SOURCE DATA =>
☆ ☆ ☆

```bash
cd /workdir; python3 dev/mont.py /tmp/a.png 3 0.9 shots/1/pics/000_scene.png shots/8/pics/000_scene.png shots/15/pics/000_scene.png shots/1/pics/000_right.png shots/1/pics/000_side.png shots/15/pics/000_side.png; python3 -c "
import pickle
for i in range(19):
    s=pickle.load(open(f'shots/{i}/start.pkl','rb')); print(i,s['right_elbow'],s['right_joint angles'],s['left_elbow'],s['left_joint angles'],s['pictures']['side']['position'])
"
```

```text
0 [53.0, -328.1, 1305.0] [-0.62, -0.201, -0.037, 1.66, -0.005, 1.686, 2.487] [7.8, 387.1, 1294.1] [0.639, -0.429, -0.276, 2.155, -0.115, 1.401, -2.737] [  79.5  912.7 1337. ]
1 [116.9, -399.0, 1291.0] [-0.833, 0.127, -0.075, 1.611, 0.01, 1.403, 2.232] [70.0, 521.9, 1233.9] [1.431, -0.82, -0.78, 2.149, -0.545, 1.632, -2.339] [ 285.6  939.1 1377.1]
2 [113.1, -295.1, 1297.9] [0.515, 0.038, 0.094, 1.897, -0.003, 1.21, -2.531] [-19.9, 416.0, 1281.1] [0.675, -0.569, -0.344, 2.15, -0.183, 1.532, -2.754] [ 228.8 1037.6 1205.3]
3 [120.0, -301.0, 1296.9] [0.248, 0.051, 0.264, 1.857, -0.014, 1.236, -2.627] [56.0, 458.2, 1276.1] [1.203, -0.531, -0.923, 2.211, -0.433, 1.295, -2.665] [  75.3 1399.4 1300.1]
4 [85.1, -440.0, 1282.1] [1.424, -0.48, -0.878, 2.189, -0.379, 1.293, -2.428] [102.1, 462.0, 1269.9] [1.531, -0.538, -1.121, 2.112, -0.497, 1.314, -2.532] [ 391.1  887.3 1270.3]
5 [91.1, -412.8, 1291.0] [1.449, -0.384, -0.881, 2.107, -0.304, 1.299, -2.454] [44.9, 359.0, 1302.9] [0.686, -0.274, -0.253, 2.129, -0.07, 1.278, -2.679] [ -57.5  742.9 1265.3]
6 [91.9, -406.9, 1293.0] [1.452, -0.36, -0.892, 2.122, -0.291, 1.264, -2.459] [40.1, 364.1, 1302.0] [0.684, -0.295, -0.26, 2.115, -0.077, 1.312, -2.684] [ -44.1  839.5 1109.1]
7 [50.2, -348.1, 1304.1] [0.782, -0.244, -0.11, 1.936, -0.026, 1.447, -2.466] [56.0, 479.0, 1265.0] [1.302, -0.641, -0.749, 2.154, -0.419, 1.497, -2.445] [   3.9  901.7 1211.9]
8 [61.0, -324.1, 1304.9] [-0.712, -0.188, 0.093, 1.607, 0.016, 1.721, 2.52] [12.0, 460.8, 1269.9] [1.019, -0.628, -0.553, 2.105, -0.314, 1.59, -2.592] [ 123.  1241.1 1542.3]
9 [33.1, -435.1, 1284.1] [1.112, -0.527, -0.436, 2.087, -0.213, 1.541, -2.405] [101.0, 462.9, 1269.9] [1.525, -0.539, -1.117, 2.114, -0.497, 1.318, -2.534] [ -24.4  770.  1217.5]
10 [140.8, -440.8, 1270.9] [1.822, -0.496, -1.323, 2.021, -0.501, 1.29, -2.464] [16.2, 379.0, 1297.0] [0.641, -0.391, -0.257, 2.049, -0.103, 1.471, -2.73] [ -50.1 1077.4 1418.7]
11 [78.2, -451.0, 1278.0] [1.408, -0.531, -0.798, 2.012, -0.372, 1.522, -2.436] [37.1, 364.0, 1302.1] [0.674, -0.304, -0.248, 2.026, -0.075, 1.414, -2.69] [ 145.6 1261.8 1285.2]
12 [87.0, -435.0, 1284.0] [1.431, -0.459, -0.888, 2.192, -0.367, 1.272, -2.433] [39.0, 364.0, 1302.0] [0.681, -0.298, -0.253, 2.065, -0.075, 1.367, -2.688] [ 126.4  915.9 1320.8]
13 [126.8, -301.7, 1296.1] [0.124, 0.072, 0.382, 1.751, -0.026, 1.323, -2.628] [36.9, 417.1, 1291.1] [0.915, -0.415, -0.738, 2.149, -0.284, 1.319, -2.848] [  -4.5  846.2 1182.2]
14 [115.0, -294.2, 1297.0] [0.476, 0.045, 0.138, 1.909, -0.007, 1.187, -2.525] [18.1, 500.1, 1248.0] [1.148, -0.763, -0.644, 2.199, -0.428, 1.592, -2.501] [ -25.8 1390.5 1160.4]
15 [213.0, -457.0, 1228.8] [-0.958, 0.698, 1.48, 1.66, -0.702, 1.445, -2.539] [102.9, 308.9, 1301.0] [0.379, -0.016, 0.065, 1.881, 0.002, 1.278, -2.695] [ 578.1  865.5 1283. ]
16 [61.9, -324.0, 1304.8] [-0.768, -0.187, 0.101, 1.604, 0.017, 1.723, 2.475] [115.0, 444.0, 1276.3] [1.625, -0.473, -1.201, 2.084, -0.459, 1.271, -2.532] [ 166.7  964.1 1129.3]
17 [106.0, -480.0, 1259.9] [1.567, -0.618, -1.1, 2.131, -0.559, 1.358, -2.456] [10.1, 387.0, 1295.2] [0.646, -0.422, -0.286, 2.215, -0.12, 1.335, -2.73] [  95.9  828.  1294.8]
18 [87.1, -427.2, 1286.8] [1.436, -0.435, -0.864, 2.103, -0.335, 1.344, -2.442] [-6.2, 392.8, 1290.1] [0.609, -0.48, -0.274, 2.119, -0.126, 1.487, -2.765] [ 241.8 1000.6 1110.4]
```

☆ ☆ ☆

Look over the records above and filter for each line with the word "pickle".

import pickle
    s=pickle.load(open(f'shots/{i}/start.pkl','rb')); print(i,s['right_elbow'],s['right_joint angles'],s['left_elbow'],s['left_joint angles'],s['pictures']['side']['position'])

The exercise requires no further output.